At the lower level, the trial court granted the motion to strike primarily on the grounds that there were no facts in the complaint to pierce the veil of the LLC.  Although the Supreme Court ultimately found that there were insufficient facts alleged in the complaint to establish the negligence claim against Mr. Harb personally, the Court rejected the argument that Mr.

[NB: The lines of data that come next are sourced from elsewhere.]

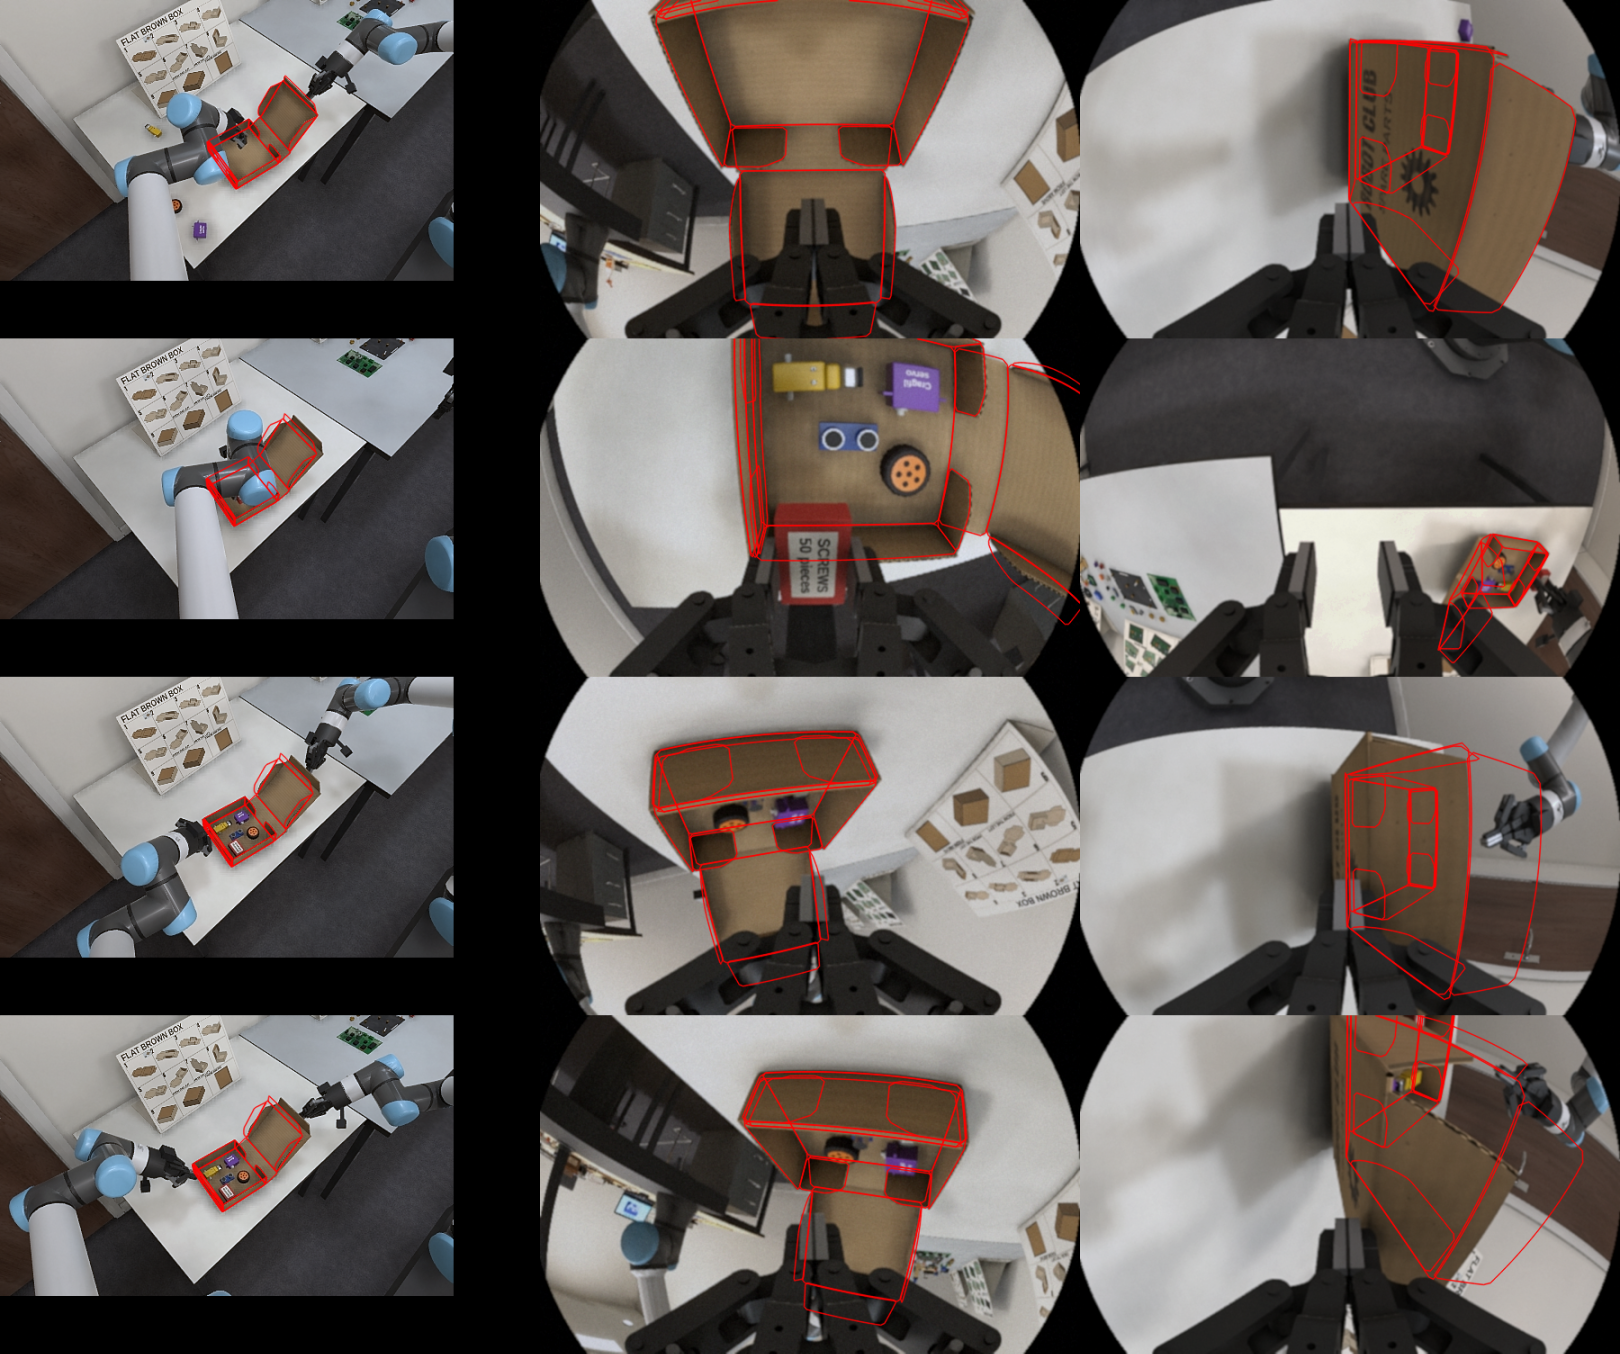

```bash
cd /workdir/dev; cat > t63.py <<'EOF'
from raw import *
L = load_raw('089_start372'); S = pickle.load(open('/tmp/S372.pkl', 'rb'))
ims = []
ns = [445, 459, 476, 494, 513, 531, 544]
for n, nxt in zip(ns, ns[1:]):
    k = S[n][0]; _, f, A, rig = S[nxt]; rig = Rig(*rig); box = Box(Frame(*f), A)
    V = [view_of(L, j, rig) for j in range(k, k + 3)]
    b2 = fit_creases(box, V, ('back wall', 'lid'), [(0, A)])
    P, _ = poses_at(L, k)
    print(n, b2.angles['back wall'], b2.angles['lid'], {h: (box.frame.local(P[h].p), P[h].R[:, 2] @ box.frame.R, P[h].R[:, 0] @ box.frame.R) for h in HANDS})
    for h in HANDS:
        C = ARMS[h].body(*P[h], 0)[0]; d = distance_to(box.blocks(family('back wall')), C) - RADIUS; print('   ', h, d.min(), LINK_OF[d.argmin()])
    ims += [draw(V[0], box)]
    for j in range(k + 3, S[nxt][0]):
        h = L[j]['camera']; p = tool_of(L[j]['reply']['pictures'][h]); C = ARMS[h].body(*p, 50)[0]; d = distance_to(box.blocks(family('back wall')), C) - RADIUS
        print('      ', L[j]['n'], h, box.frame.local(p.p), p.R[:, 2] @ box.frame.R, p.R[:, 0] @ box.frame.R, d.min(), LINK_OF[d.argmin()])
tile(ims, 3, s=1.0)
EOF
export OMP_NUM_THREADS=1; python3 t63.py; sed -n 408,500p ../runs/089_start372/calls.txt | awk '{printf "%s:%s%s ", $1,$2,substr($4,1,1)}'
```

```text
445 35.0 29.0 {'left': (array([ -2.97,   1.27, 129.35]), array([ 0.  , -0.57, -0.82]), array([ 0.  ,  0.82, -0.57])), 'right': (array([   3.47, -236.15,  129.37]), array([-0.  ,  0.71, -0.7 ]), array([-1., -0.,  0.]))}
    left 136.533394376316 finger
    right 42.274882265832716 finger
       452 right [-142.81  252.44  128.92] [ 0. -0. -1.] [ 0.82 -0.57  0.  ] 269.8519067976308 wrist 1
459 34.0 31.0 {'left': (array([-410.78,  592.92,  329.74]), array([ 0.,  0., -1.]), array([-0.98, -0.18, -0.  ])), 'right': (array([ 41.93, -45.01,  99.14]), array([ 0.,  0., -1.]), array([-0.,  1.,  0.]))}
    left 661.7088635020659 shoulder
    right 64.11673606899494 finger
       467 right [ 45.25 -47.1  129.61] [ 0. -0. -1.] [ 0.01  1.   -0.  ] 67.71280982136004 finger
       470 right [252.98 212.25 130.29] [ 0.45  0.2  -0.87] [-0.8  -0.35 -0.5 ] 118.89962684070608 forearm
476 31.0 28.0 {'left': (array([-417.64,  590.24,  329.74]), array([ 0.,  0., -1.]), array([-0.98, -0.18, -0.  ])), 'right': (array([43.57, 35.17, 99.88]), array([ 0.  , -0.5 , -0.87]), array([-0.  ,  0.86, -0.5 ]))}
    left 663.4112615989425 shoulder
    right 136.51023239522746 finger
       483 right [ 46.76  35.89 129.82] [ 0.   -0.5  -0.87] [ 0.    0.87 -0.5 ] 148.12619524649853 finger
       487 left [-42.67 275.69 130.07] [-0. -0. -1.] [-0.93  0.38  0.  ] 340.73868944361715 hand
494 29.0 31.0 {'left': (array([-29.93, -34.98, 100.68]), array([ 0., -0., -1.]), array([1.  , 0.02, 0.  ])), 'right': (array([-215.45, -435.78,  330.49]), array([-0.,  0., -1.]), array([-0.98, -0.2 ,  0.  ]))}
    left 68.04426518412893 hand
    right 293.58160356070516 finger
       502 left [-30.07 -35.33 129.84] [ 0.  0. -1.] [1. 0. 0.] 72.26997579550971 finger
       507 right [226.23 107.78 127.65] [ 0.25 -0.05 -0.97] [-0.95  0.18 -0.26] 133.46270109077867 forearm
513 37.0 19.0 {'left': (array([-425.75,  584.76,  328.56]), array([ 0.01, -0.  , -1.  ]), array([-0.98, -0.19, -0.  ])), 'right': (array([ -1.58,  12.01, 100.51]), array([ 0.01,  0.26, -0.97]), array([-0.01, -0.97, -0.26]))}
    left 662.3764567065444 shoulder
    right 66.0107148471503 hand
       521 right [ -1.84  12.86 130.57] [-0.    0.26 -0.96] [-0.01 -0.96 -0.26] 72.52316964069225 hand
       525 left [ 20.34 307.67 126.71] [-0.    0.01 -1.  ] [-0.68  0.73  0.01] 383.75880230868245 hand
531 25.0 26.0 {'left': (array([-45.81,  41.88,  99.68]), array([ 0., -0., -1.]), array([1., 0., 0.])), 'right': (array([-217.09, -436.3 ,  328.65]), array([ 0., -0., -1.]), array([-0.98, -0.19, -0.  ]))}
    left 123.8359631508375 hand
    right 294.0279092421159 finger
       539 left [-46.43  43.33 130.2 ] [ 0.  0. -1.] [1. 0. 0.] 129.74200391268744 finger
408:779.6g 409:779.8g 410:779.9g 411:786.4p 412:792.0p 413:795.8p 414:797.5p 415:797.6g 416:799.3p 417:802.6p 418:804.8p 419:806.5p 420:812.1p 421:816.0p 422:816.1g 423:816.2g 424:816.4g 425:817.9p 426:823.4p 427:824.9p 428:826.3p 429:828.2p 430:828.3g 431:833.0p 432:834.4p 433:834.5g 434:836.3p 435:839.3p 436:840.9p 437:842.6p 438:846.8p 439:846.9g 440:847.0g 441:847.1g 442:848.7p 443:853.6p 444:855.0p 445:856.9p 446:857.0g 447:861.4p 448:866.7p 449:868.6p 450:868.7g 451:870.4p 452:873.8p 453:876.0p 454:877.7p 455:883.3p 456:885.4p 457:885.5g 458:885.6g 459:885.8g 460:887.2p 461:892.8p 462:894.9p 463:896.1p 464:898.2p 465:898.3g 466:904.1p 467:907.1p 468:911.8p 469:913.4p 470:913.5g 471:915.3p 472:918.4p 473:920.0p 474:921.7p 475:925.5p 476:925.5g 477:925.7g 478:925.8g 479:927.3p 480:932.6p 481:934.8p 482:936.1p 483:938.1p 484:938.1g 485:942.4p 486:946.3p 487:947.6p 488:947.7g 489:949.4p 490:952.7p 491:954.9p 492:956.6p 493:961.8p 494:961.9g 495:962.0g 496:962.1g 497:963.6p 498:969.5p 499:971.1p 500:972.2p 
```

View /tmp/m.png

Harb could not be personally liable for negligence merely because he was a member of an LLC. 

The Supreme Court noted that Connecticut’s common law provides for personal liability of officers of a corporation for torts personally committed (such as negligence) that injure third parties provided  the injured party can show a legal duty, breach of that duty, causation, and damages.   As such, if an officer of a corporation commits a tort in business, the officer may be personally liable even if the corporation is also responsible.  The Strum case makes clear that this common law rule applies even in the absence of facts sufficient to pierce the corporate veil.  This same common law rule also applies to members of an LLC. 

The Strum case serves as a reminder to business owners that formation of a business entity will not protect you from personal liability in all circumstances.  Liability for individual torts and piercing the veil of a business entity are two common scenarios where business owners may face personal liability despite the shield that a business entity may provide.  Whether a business owner can face personal liability for negligence, fraud, or misrepresentation involving the business will often depend on the facts of the case.